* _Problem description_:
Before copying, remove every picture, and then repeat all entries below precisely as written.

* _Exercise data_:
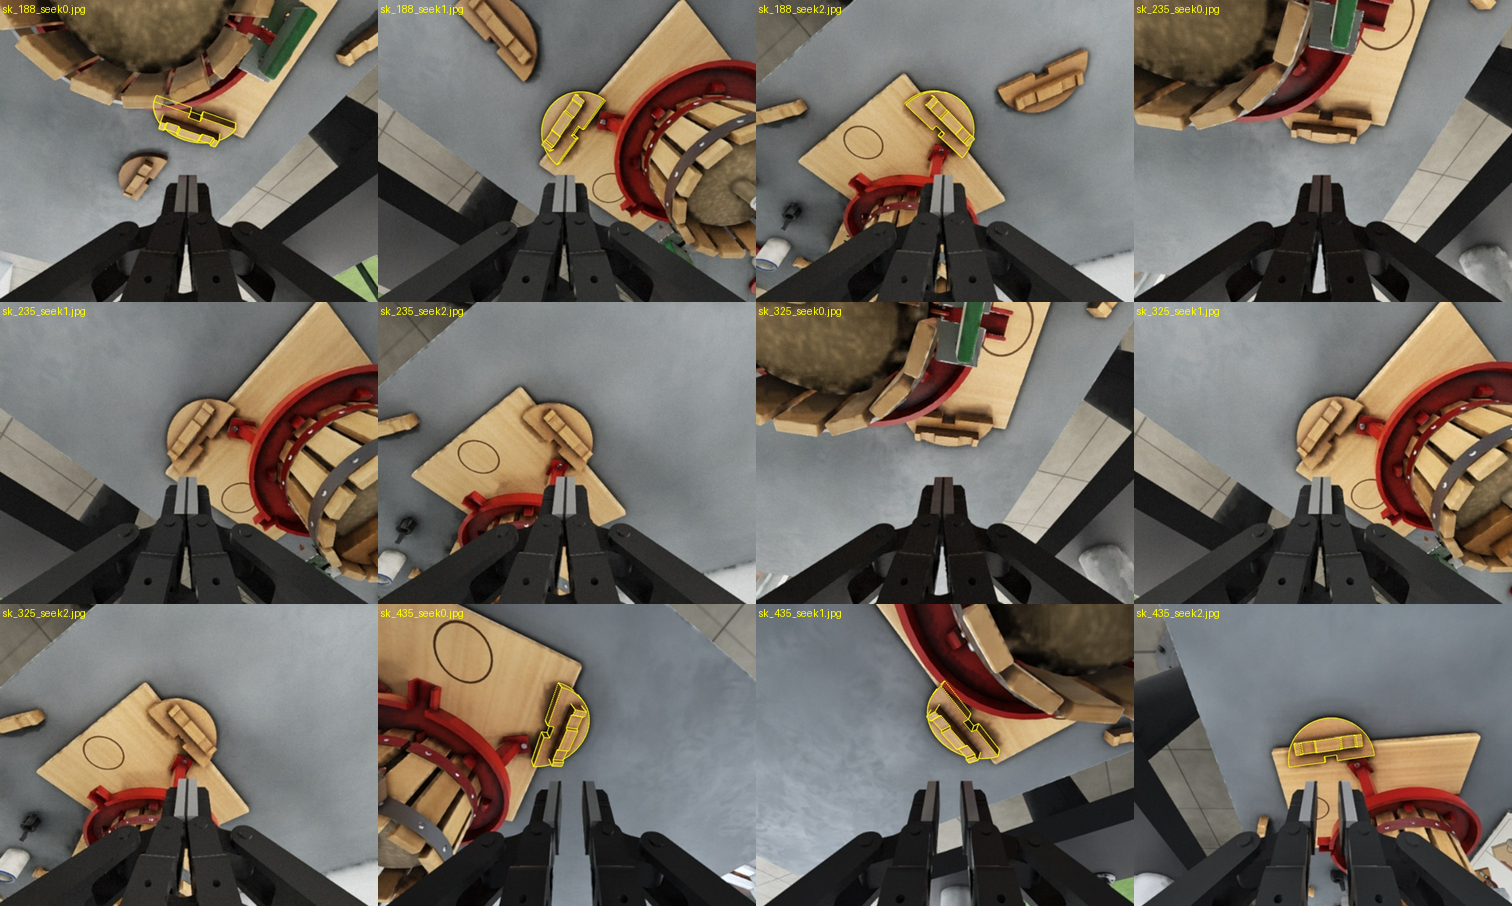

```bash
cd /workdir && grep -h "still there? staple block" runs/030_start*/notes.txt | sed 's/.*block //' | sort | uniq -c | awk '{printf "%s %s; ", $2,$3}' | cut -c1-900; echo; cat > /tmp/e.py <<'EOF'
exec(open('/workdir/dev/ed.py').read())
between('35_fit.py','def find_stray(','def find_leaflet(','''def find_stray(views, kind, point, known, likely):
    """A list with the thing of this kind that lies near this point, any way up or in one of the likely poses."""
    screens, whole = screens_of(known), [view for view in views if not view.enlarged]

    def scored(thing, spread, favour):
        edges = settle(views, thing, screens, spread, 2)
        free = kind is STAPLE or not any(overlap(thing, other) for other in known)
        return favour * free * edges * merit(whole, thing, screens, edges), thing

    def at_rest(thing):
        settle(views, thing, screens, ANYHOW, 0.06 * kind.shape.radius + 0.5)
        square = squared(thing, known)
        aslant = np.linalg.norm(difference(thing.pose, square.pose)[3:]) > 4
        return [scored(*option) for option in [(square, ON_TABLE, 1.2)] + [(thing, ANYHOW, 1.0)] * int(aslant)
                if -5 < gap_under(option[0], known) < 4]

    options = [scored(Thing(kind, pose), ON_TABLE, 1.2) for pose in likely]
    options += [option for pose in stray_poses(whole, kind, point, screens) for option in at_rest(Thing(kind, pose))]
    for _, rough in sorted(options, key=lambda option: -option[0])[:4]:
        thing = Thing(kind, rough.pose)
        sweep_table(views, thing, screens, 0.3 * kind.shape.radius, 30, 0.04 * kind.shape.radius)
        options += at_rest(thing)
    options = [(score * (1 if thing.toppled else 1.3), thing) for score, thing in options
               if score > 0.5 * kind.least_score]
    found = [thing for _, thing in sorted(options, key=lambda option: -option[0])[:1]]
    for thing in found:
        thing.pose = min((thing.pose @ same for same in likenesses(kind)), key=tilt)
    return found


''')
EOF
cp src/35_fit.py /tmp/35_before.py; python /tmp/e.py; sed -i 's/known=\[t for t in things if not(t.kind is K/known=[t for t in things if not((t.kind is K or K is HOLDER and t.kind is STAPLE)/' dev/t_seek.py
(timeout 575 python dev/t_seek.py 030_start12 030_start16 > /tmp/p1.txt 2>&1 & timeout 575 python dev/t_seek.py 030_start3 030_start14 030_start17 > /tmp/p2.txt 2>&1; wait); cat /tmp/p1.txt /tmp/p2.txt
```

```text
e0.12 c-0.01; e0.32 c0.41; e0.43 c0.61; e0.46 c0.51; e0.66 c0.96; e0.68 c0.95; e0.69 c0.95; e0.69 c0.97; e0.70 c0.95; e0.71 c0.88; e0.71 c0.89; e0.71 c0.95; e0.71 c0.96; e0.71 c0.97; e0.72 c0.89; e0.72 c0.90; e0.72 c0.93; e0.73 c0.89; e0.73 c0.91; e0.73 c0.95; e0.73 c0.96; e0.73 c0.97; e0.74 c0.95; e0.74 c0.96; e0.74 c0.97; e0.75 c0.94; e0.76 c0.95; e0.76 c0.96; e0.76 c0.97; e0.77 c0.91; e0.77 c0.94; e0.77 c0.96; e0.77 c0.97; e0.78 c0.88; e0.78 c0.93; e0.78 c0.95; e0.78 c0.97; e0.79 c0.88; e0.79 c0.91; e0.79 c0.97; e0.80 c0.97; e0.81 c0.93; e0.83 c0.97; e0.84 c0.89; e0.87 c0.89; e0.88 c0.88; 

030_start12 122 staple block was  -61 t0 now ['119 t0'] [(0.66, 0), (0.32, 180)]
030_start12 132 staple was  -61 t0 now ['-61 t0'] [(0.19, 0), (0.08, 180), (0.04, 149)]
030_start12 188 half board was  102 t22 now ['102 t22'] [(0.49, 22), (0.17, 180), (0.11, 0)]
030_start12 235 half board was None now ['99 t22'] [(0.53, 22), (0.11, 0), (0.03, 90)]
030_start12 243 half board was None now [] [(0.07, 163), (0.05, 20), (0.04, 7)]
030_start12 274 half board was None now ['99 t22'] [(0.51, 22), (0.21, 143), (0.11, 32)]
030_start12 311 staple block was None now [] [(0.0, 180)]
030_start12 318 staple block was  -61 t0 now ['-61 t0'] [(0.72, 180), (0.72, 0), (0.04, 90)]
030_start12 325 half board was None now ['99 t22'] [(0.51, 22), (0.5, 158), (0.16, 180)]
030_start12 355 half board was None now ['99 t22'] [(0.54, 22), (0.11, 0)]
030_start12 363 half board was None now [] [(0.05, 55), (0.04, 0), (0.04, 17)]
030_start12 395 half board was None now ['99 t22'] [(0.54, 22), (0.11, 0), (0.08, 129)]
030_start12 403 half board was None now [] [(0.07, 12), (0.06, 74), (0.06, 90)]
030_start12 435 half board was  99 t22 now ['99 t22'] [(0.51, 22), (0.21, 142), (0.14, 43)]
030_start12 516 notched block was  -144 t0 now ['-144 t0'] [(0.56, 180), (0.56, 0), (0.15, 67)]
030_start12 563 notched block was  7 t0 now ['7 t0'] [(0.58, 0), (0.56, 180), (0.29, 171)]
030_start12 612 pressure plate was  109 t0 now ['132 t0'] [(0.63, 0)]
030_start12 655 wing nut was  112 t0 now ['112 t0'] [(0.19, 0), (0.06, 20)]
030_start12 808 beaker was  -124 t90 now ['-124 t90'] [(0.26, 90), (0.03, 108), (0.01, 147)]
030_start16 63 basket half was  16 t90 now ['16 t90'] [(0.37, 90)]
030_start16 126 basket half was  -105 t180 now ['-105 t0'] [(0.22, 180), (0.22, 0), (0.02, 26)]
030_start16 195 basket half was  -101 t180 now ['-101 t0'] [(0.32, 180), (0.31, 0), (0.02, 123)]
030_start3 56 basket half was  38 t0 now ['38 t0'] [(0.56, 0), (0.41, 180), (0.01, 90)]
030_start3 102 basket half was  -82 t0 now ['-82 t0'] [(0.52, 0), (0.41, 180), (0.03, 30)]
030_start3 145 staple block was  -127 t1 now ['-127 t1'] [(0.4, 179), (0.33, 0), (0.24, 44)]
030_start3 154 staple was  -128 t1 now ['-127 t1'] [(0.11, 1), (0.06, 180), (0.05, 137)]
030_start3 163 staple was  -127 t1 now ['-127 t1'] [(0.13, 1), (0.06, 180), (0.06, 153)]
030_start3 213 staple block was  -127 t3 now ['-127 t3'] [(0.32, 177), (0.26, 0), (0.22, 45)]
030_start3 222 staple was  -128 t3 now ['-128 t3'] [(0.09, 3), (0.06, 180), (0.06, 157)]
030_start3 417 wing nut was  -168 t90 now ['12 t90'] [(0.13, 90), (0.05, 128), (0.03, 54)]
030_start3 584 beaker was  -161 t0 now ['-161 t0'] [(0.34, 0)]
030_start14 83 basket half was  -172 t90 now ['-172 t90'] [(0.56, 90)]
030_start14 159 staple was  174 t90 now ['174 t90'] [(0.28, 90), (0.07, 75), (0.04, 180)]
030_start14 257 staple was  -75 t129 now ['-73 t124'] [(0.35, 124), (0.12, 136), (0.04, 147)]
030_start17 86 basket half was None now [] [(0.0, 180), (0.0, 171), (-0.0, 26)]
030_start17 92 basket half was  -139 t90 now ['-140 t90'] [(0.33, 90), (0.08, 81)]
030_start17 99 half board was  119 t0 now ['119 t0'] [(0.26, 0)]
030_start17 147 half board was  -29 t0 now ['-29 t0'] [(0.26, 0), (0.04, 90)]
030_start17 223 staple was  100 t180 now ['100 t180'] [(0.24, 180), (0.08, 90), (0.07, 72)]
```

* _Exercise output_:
```bash
cd /workdir && grep -h "still there? staple block" runs/030_start*/notes.txt | sed 's/.*block //' | sort | uniq -c | awk '{printf "%s %s; ", $2,$3}' | cut -c1-900; echo; cat > /tmp/e.py <<'EOF'
exec(open('/workdir/dev/ed.py').read())
between('35_fit.py','def find_stray(','def find_leaflet(','''def find_stray(views, kind, point, known, likely):
    """A list with the thing of this kind that lies near this point, any way up or in one of the likely poses."""
    screens, whole = screens_of(known), [view for view in views if not view.enlarged]

    def scored(thing, spread, favour):
        edges = settle(views, thing, screens, spread, 2)
        free = kind is STAPLE or not any(overlap(thing, other) for other in known)
        return favour * free * edges * merit(whole, thing, screens, edges), thing

    def at_rest(thing):
        settle(views, thing, screens, ANYHOW, 0.06 * kind.shape.radius + 0.5)
        square = squared(thing, known)
        aslant = np.linalg.norm(difference(thing.pose, square.pose)[3:]) > 4
        return [scored(*option) for option in [(square, ON_TABLE, 1.2)] + [(thing, ANYHOW, 1.0)] * int(aslant)
                if -5 < gap_under(option[0], known) < 4]

    options = [scored(Thing(kind, pose), ON_TABLE, 1.2) for pose in likely]
    options += [option for pose in stray_poses(whole, kind, point, screens) for option in at_rest(Thing(kind, pose))]
    for _, rough in sorted(options, key=lambda option: -option[0])[:4]:
        thing = Thing(kind, rough.pose)
        sweep_table(views, thing, screens, 0.3 * kind.shape.radius, 30, 0.04 * kind.shape.radius)
        options += at_rest(thing)
    options = [(score * (1 if thing.toppled else 1.3), thing) for score, thing in options
               if score > 0.5 * kind.least_score]
    found = [thing for _, thing in sorted(options, key=lambda option: -option[0])[:1]]
    for thing in found:
        thing.pose = min((thing.pose @ same for same in likenesses(kind)), key=tilt)
    return found


''')
EOF
cp src/35_fit.py /tmp/35_before.py; python /tmp/e.py; sed -i 's/known=\[t for t in things if not(t.kind is K/known=[t for t in things if not((t.kind is K or K is HOLDER and t.kind is STAPLE)/' dev/t_seek.py
(timeout 575 python dev/t_seek.py 030_start12 030_start16 > /tmp/p1.txt 2>&1 & timeout 575 python dev/t_seek.py 030_start3 030_start14 030_start17 > /tmp/p2.txt 2>&1; wait); cat /tmp/p1.txt /tmp/p2.txt
```

```text
e0.12 c-0.01; e0.32 c0.41; e0.43 c0.61; e0.46 c0.51; e0.66 c0.96; e0.68 c0.95; e0.69 c0.95; e0.69 c0.97; e0.70 c0.95; e0.71 c0.88; e0.71 c0.89; e0.71 c0.95; e0.71 c0.96; e0.71 c0.97; e0.72 c0.89; e0.72 c0.90; e0.72 c0.93; e0.73 c0.89; e0.73 c0.91; e0.73 c0.95; e0.73 c0.96; e0.73 c0.97; e0.74 c0.95; e0.74 c0.96; e0.74 c0.97; e0.75 c0.94; e0.76 c0.95; e0.76 c0.96; e0.76 c0.97; e0.77 c0.91; e0.77 c0.94; e0.77 c0.96; e0.77 c0.97; e0.78 c0.88; e0.78 c0.93; e0.78 c0.95; e0.78 c0.97; e0.79 c0.88; e0.79 c0.91; e0.79 c0.97; e0.80 c0.97; e0.81 c0.93; e0.83 c0.97; e0.84 c0.89; e0.87 c0.89; e0.88 c0.88; 

030_start12 122 staple block was  -61 t0 now ['119 t0'] [(0.66, 0), (0.32, 180)]
030_start12 132 staple was  -61 t0 now ['-61 t0'] [(0.19, 0), (0.08, 180), (0.04, 149)]
030_start12 188 half board was  102 t22 now ['102 t22'] [(0.49, 22), (0.17, 180), (0.11, 0)]
030_start12 235 half board was None now ['99 t22'] [(0.53, 22), (0.11, 0), (0.03, 90)]
030_start12 243 half board was None now [] [(0.07, 163), (0.05, 20), (0.04, 7)]
030_start12 274 half board was None now ['99 t22'] [(0.51, 22), (0.21, 143), (0.11, 32)]
030_start12 311 staple block was None now [] [(0.0, 180)]
030_start12 318 staple block was  -61 t0 now ['-61 t0'] [(0.72, 180), (0.72, 0), (0.04, 90)]
030_start12 325 half board was None now ['99 t22'] [(0.51, 22), (0.5, 158), (0.16, 180)]
030_start12 355 half board was None now ['99 t22'] [(0.54, 22), (0.11, 0)]
030_start12 363 half board was None now [] [(0.05, 55), (0.04, 0), (0.04, 17)]
030_start12 395 half board was None now ['99 t22'] [(0.54, 22), (0.11, 0), (0.08, 129)]
030_start12 403 half board was None now [] [(0.07, 12), (0.06, 74), (0.06, 90)]
030_start12 435 half board was  99 t22 now ['99 t22'] [(0.51, 22), (0.21, 142), (0.14, 43)]
030_start12 516 notched block was  -144 t0 now ['-144 t0'] [(0.56, 180), (0.56, 0), (0.15, 67)]
030_start12 563 notched block was  7 t0 now ['7 t0'] [(0.58, 0), (0.56, 180), (0.29, 171)]
030_start12 612 pressure plate was  109 t0 now ['132 t0'] [(0.63, 0)]
030_start12 655 wing nut was  112 t0 now ['112 t0'] [(0.19, 0), (0.06, 20)]
030_start12 808 beaker was  -124 t90 now ['-124 t90'] [(0.26, 90), (0.03, 108), (0.01, 147)]
030_start16 63 basket half was  16 t90 now ['16 t90'] [(0.37, 90)]
030_start16 126 basket half was  -105 t180 now ['-105 t0'] [(0.22, 180), (0.22, 0), (0.02, 26)]
030_start16 195 basket half was  -101 t180 now ['-101 t0'] [(0.32, 180), (0.31, 0), (0.02, 123)]
030_start3 56 basket half was  38 t0 now ['38 t0'] [(0.56, 0), (0.41, 180), (0.01, 90)]
030_start3 102 basket half was  -82 t0 now ['-82 t0'] [(0.52, 0), (0.41, 180), (0.03, 30)]
030_start3 145 staple block was  -127 t1 now ['-127 t1'] [(0.4, 179), (0.33, 0), (0.24, 44)]
030_start3 154 staple was  -128 t1 now ['-127 t1'] [(0.11, 1), (0.06, 180), (0.05, 137)]
030_start3 163 staple was  -127 t1 now ['-127 t1'] [(0.13, 1), (0.06, 180), (0.06, 153)]
030_start3 213 staple block was  -127 t3 now ['-127 t3'] [(0.32, 177), (0.26, 0), (0.22, 45)]
030_start3 222 staple was  -128 t3 now ['-128 t3'] [(0.09, 3), (0.06, 180), (0.06, 157)]
030_start3 417 wing nut was  -168 t90 now ['12 t90'] [(0.13, 90), (0.05, 128), (0.03, 54)]
030_start3 584 beaker was  -161 t0 now ['-161 t0'] [(0.34, 0)]
030_start14 83 basket half was  -172 t90 now ['-172 t90'] [(0.56, 90)]
030_start14 159 staple was  174 t90 now ['174 t90'] [(0.28, 90), (0.07, 75), (0.04, 180)]
030_start14 257 staple was  -75 t129 now ['-73 t124'] [(0.35, 124), (0.12, 136), (0.04, 147)]
030_start17 86 basket half was None now [] [(0.0, 180), (0.0, 171), (-0.0, 26)]
030_start17 92 basket half was  -139 t90 now ['-140 t90'] [(0.33, 90), (0.08, 81)]
030_start17 99 half board was  119 t0 now ['119 t0'] [(0.26, 0)]
030_start17 147 half board was  -29 t0 now ['-29 t0'] [(0.26, 0), (0.04, 90)]
030_start17 223 staple was  100 t180 now ['100 t180'] [(0.24, 180), (0.08, 90), (0.07, 72)]
```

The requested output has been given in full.